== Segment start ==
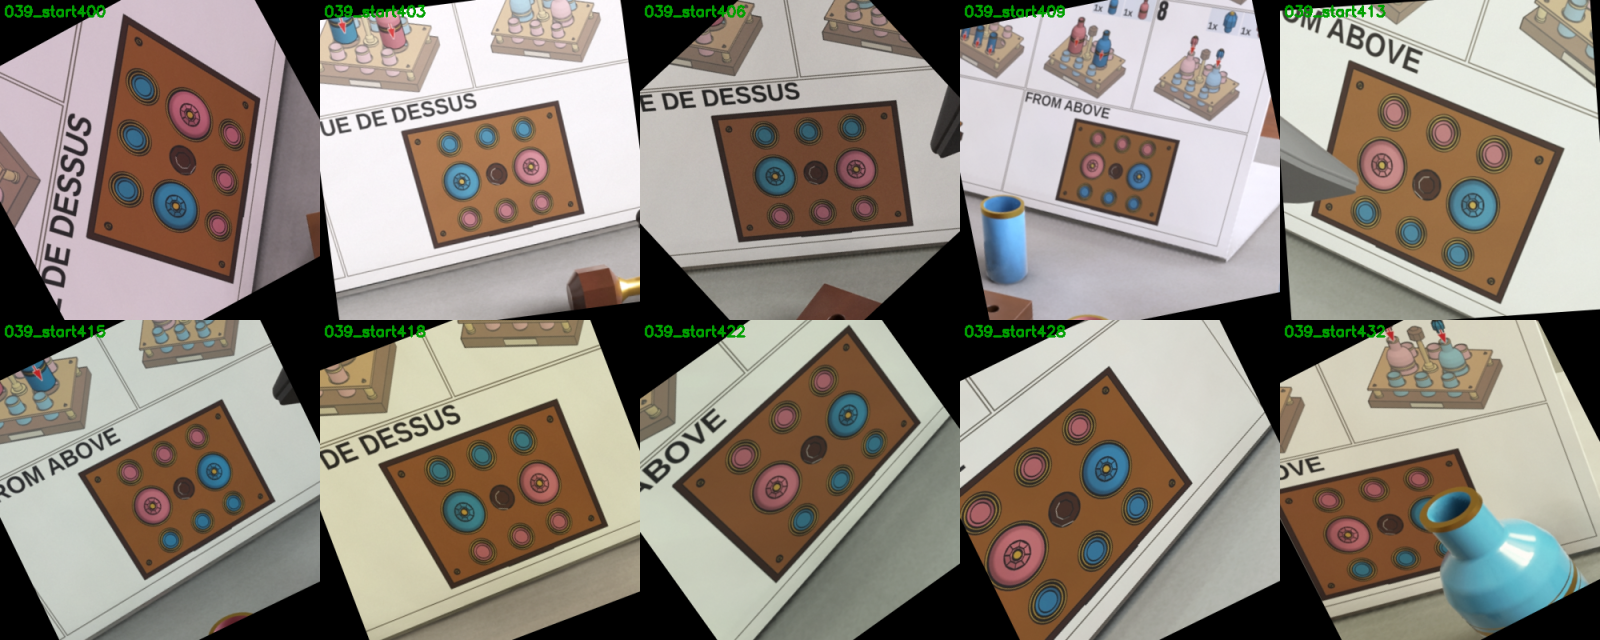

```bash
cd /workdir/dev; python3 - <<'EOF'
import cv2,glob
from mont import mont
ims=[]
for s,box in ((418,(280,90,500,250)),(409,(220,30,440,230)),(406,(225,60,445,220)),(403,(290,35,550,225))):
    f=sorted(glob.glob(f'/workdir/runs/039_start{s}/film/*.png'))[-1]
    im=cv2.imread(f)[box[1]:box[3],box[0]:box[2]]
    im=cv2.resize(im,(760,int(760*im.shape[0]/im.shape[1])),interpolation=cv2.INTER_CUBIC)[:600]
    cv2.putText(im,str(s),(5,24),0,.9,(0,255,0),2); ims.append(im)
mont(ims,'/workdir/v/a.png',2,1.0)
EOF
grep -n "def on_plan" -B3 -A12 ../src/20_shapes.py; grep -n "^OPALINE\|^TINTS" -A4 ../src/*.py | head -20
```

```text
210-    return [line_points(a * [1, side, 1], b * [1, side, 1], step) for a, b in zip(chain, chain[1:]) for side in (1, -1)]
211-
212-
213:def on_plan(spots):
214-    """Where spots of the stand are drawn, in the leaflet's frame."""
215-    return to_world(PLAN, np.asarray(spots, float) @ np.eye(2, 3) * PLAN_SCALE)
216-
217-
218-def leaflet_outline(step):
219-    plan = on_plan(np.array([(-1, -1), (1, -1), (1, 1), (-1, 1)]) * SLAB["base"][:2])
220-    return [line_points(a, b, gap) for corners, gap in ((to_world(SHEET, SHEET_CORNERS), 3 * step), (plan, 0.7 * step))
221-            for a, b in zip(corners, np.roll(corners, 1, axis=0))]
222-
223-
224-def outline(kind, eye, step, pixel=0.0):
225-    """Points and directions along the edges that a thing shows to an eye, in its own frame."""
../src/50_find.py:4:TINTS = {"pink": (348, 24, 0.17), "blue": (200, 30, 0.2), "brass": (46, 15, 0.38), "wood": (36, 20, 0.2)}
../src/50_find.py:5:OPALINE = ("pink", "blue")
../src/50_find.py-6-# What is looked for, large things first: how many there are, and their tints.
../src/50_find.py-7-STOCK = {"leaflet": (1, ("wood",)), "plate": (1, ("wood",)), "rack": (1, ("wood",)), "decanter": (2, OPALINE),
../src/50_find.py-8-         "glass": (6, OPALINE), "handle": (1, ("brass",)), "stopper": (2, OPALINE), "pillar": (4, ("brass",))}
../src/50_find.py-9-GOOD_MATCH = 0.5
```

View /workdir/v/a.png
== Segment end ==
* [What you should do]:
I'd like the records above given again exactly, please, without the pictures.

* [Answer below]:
```bash
cd /workdir/dev; python3 - <<'EOF'
import cv2,glob
from mont import mont
ims=[]
for s,box in ((418,(280,90,500,250)),(409,(220,30,440,230)),(406,(225,60,445,220)),(403,(290,35,550,225))):
    f=sorted(glob.glob(f'/workdir/runs/039_start{s}/film/*.png'))[-1]
    im=cv2.imread(f)[box[1]:box[3],box[0]:box[2]]
    im=cv2.resize(im,(760,int(760*im.shape[0]/im.shape[1])),interpolation=cv2.INTER_CUBIC)[:600]
    cv2.putText(im,str(s),(5,24),0,.9,(0,255,0),2); ims.append(im)
mont(ims,'/workdir/v/a.png',2,1.0)
EOF
grep -n "def on_plan" -B3 -A12 ../src/20_shapes.py; grep -n "^OPALINE\|^TINTS" -A4 ../src/*.py | head -20
```

```text
210-    return [line_points(a * [1, side, 1], b * [1, side, 1], step) for a, b in zip(chain, chain[1:]) for side in (1, -1)]
211-
212-
213:def on_plan(spots):
214-    """Where spots of the stand are drawn, in the leaflet's frame."""
215-    return to_world(PLAN, np.asarray(spots, float) @ np.eye(2, 3) * PLAN_SCALE)
216-
217-
218-def leaflet_outline(step):
219-    plan = on_plan(np.array([(-1, -1), (1, -1), (1, 1), (-1, 1)]) * SLAB["base"][:2])
220-    return [line_points(a, b, gap) for corners, gap in ((to_world(SHEET, SHEET_CORNERS), 3 * step), (plan, 0.7 * step))
221-            for a, b in zip(corners, np.roll(corners, 1, axis=0))]
222-
223-
224-def outline(kind, eye, step, pixel=0.0):
225-    """Points and directions along the edges that a thing shows to an eye, in its own frame."""
../src/50_find.py:4:TINTS = {"pink": (348, 24, 0.17), "blue": (200, 30, 0.2), "brass": (46, 15, 0.38), "wood": (36, 20, 0.2)}
../src/50_find.py:5:OPALINE = ("pink", "blue")
../src/50_find.py-6-# What is looked for, large things first: how many there are, and their tints.
../src/50_find.py-7-STOCK = {"leaflet": (1, ("wood",)), "plate": (1, ("wood",)), "rack": (1, ("wood",)), "decanter": (2, OPALINE),
../src/50_find.py-8-         "glass": (6, OPALINE), "handle": (1, ("brass",)), "stopper": (2, OPALINE), "pillar": (4, ("brass",))}
../src/50_find.py-9-GOOD_MATCH = 0.5
```

View /workdir/v/a.png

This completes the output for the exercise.